Известия из Чечни с каждым днем приходили все тревожнее. После не легких выступлений в частях, Степанова вечером мчалась к генералу в управление и садилась за телефон, непосредственно общаясь с офицерами под Бамутом, Шали и других населенных пунктов. Ее звонков всегда ждали и она заранее говорила Бредину, с кем бы хотела поговорить.

Репрессий со стороны «Свободной газеты», которых ожидали старшина и генерал не последовало. Мало того, в газете перестали публиковать «чеченские» репортажи, а если и публиковали, то общую хронику событий, какую можно найти в любой центральной газете. Видимо, «удар» от кандидата вправил мозги некоторым «деятелям от пера». Хотя в глубине души и генерал и женщина понимали, что это затишье временное и им обязательно постараются отомстить.
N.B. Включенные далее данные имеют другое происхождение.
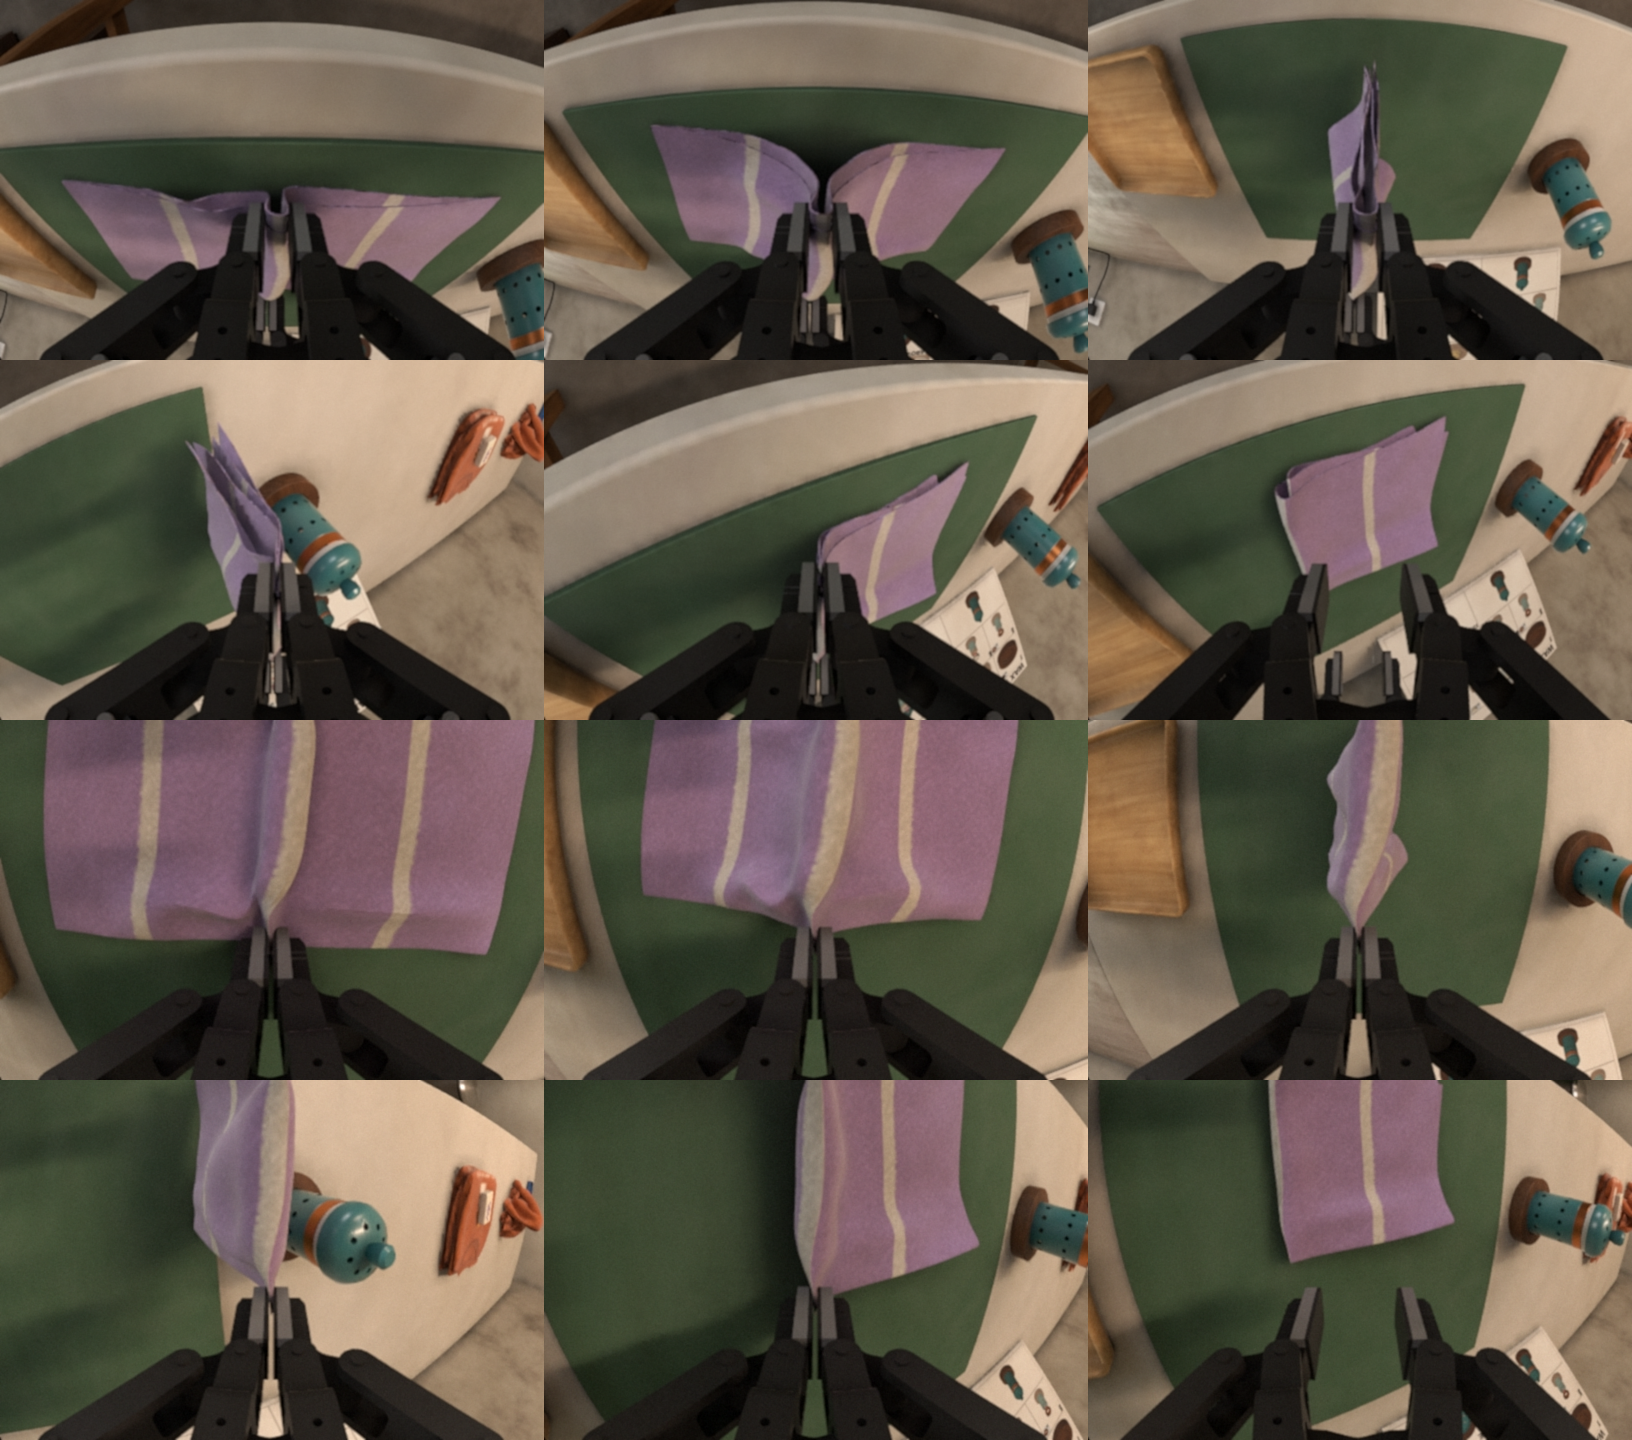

Дом был охраняемым, специально построенным для элиты, но спецназовцы не теряли бдительности. Они продолжали сопровождать Марину повсюду. Генерал выхлопотал для них места в офицерском общежитии и ребята проживали там, но один всегда оставался в квартире, на случай «непрошенных гостей». Спецназовцы установили график дежурств в первый день после прибытия. По утрам в подъезд заходило четверо мужчин в камуфляже. Отдежуривший в квартире парень отправлялся отдыхать, сдав «объект» сменщику. С тремя парнями Степанова уезжала на работу.

Один из ребят садился за руль предоставленной «Волги». Марина вначале хотела отказаться от машины и добираться «как все». Бредин снова настоял на своем. Главным аргументом стало, что в общественном транспорте она подвергает опасности не только себя, но и пассажиров.